School to Age 21?

Reg Weaver, the head of the NEA, the nation’s largest union, recently spoke to the editorial board of the Kansas City Star.

In the interview, Weaver says that the federal law known as No Child Left Behind has some “decent” provisions, including disaggregating data by race and income. “Providing parents with information, that’s a good thing,” he adds.

Has it helped close the achievement gap? “I would say no.”

Weaver also says that the NEA believes “that all the way up to 21 it should be mandatory that kids earn a high school diploma.” But a big problem with American schooling is that the longer a cohort of students stay in school, the worse they do. Why would extending the school career of children in such a system do anything but extend the problem?

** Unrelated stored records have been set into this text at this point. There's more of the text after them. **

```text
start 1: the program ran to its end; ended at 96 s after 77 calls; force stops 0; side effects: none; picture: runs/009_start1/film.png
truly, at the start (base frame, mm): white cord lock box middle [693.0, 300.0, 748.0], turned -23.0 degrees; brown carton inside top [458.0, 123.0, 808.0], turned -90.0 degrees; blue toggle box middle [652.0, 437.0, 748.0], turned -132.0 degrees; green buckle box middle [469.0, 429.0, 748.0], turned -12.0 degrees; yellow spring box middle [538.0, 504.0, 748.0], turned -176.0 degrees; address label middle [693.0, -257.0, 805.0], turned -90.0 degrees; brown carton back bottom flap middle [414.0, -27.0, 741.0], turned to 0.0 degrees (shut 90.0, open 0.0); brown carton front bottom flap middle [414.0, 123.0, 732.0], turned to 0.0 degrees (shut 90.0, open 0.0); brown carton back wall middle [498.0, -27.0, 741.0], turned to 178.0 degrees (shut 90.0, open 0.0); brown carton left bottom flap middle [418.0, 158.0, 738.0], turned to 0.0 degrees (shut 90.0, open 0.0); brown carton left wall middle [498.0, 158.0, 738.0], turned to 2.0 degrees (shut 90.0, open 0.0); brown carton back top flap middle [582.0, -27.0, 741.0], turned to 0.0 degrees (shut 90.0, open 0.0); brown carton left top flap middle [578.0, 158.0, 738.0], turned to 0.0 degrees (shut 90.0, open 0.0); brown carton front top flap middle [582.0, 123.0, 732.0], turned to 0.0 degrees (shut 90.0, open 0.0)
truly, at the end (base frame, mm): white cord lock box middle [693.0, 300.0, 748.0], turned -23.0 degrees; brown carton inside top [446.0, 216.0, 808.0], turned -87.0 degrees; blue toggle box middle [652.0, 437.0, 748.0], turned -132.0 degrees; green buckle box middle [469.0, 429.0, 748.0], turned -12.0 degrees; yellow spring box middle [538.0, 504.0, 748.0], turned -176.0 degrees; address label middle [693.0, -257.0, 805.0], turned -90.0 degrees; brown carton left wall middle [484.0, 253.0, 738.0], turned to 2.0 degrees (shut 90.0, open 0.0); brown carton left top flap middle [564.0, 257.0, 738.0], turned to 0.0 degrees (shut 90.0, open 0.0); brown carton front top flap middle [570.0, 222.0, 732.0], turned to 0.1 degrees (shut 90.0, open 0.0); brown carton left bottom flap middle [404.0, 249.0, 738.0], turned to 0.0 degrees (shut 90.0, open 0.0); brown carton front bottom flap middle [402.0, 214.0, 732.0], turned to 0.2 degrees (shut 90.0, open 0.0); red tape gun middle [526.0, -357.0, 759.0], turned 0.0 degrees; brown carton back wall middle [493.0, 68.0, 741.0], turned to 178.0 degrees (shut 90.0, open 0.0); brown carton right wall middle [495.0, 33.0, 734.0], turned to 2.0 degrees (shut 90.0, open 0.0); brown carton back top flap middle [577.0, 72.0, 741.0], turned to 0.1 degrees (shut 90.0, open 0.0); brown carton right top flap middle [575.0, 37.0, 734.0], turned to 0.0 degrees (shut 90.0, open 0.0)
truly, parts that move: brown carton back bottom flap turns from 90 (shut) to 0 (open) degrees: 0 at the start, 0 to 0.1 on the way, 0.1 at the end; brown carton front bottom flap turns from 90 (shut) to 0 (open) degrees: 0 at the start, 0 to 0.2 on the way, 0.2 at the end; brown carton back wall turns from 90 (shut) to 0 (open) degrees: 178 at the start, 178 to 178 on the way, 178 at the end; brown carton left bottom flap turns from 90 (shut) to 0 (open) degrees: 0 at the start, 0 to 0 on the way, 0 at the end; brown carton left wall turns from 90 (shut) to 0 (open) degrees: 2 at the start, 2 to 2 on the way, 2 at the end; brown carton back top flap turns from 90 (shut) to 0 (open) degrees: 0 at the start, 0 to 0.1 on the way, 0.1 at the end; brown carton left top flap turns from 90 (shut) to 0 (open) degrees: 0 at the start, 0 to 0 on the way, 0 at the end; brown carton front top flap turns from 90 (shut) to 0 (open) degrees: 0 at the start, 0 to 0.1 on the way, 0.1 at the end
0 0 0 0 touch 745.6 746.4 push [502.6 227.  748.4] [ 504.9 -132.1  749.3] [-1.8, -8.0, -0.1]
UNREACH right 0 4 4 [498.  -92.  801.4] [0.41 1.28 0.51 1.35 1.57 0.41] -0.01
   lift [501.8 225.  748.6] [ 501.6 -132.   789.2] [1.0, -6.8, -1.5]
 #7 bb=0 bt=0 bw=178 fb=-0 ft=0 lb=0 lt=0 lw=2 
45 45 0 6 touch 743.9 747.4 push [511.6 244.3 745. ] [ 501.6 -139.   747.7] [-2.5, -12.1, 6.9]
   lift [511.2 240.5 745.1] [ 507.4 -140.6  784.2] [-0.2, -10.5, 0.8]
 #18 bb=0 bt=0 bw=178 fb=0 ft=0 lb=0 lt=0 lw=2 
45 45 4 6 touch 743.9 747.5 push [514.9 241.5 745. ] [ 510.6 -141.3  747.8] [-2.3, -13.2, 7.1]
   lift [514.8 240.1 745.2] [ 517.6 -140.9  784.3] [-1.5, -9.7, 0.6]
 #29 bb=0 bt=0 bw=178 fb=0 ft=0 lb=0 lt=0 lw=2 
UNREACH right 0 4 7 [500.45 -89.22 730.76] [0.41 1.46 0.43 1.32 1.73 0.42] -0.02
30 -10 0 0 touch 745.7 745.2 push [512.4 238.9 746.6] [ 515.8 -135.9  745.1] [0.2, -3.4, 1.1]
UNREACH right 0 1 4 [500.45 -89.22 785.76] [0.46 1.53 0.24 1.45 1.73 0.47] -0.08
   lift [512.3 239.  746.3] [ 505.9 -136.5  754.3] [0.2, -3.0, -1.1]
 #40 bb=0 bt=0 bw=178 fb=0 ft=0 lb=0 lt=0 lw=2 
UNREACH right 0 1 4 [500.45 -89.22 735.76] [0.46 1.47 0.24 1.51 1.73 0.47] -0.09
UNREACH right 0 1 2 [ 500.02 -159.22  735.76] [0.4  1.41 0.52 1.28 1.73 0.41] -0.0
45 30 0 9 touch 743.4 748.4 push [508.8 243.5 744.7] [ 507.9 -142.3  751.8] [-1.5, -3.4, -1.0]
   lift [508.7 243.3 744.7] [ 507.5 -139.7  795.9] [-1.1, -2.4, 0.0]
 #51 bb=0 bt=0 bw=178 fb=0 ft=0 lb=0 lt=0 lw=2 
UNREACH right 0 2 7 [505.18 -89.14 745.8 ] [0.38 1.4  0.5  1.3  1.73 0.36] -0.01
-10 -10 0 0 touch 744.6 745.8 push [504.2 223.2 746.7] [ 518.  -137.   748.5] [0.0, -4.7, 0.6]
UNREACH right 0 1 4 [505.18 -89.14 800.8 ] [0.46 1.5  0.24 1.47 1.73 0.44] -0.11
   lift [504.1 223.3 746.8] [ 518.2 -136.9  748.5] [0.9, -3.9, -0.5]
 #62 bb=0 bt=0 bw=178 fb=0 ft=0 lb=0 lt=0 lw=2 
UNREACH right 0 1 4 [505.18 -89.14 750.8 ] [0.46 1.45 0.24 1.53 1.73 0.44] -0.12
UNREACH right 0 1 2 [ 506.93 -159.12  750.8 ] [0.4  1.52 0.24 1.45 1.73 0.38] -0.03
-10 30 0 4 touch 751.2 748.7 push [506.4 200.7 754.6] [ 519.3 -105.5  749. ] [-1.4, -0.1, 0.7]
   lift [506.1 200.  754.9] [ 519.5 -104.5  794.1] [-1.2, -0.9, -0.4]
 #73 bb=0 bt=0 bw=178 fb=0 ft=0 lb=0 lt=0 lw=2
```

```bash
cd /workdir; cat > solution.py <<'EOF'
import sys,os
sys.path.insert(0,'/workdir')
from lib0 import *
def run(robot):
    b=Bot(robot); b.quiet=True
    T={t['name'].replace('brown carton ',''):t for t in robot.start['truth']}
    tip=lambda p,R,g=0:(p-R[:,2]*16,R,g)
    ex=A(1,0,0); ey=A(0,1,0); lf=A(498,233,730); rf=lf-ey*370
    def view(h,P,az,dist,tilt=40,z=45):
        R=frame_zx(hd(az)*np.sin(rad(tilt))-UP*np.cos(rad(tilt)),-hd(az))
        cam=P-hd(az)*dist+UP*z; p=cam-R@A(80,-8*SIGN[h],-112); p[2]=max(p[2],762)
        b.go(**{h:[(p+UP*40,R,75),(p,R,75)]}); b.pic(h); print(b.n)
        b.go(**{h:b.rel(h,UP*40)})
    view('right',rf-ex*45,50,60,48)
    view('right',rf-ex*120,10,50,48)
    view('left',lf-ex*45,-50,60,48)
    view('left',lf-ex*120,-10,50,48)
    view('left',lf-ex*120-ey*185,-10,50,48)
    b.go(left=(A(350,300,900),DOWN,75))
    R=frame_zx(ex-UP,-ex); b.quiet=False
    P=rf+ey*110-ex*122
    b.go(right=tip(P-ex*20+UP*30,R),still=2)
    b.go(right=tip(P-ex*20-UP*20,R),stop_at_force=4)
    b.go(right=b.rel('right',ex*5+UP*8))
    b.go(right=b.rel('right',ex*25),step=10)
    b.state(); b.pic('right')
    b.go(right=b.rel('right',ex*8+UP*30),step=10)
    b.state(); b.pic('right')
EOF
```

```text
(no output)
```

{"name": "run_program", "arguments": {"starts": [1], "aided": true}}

In a surprising move, he says that if a person under 21 is put into prison, his release should be conditioned on earning a diploma: “if they are supposed to be released before they graduate, that release would be delayed until graduation occurs.” (And we thought that when a person served his time, he served his time, and should be released.)

While Weaver calls for an expanded jurisdiction of teachers, he reiterated the union’s opposition to merit pay. He brings back the argument that some schools are funded better than others. That may be true, but it would be a moot point if teachers were paid not for the absolute achievement levels of their students, but the gains that those students made under their tutelage.